Pierre Pestieau
J’ai récemment lu dans un magazine que la Colombie
était un des pays où les habitants se sentaient très heureux. D’après une étude de Gallup International (1),
89 % des Colombiens affirment être contents, pour seulement 9 % de
malheureux. La Colombie serait le deuxième pays le plus heureux au monde après
les îles Fidji. Pour qui connaît un tant soit peu ce pays, ce n’est pas une
surprise. Le touriste ne peut qu’être frappé par la joie qui semble animer la
population colombienne, son sens de la fête et sa capacité à s’enthousiasmer
devant le moindre exploit d’un de ses sportifs expatriés (Bernal, Falcao) ou le
succès d’une de ses vedettes internationales (Shakira).
Et pourtant quand on examine la situation
socio-économique du pays tout semblerait conduire à la morosité. Le Colombie
est un pays ou le concept de classe sociale est institutionnalisé. En effet la
population est stratifiée en 6 strates selon le lieu de résidence. Ces strates
sont basées sur le niveau de revenus des propriétaires, la
fourniture des services publics à domicile, la géographie (zone urbaine, zone
rurale), la présence d’établissements indiens (discrimination positive), et
bien d’autres critères. Selon un enquête récente, on aurait la ventilation
suivante :
strate 1
(très basse) = 22,3 %
strate 2
(basse) = 41,2 %
strate 3
(moyennement basse) = 27,1 %
strate 4
(moyenne) = 6,3 %
strate 5
(moyennement élevée) = 1,9 %
strate 6
(élevée) = 1,2 %
La strate à laquelle appartient un citoyen détermine les impôts qu’il
doit payer, les tarifs des services publics à domicile, l’accès aux services de
santé, le montant des frais d’inscription aux universités d’état, …
Cette stratification inégale s’explique par les
fortes disparités de revenu qui prévalent en Colombie, le pays qui a les
indices d’inégalité les plus élevés de l’ensemble des pays de l’OCDE. L’écart interdécile
y est de 60 alors que la plupart des pays ont un écart inférieur à 4. En clair,
cela veut dire que les 10% les plus riches ont un revenu 60 fois supérieur à
celui des 10% les plus pauvres. En Belgique, cet écart est de 8,2. Le
coefficient de Gini y est de 0,54 alors qu’il est égal à 0,26 en Belgique. Ces
inégalités pourraient paraître tolérables si les Colombiens pouvait espérer
voir leur condition s’améliorer dans un futur raisonnable. Ce n’est pas le cas.

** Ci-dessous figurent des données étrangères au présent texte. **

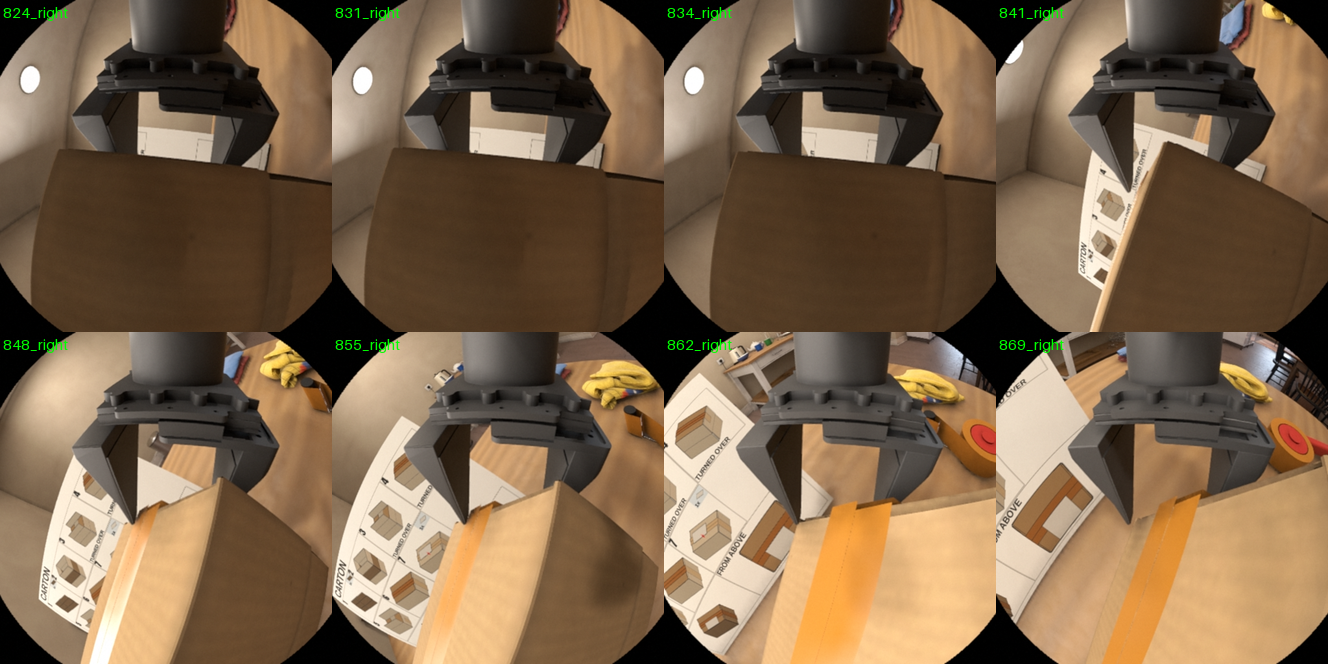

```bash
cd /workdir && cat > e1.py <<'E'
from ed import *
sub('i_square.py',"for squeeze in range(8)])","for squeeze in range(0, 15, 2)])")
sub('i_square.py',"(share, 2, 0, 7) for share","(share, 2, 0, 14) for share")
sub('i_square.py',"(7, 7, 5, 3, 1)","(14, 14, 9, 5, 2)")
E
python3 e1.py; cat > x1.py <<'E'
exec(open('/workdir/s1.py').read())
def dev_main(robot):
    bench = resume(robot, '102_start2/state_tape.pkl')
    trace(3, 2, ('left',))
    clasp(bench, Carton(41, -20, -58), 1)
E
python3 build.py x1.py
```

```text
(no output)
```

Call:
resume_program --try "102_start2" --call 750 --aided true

Alors que pour la moyennes des pays membres de l’OCDE il faut 4,5 générations pour que les enfants de
familles modestes parviennent à se hisser au niveau du revenu moyen, il faut 11
générations en Colombie, bien plus qu’au Brésil, en Inde ou en Chine où la mobilité
sociale est pourtant très faible.
Sur la
courbe de Gatsby (2), selon laquelle mobilité sociale et égalité des revenus
vont de pair, la Colombie occuperait la place extrême du pays où la mobilité
est la plus faible et les disparités les plus fortes.
Ce
sombre tableau de la situation socioéconomique du peuple colombien donnerait à
penser que le pays est au bord de l’implosion. Ce n’est pas le cas. Année après
année, il vote pour des gouvernements qui maintiennent le status quo. Il y a
bien sur la guérilla. Mais on sait que sa dimension révolutionnaire a quasiment
disparu et elle-même est en train de disparaître suite aux accords de paix (3).
L’économiste peine à explique ce paradoxe d’un pays inégalitaire et sans avenir
pour les plus démunis et où, tout à la fois, les gens sont heureux.
Sont-ils
heureux ou tout simplement résignés ?
(2). Voir mon précédent blog Repenser
la gauche. Inégalités, précarité et mobilité sociale. Mercredi 26 août.
(3). Ces accords de paix signés à la Havane en 2016 ont
malheureusement récemment souffert de sérieux revers.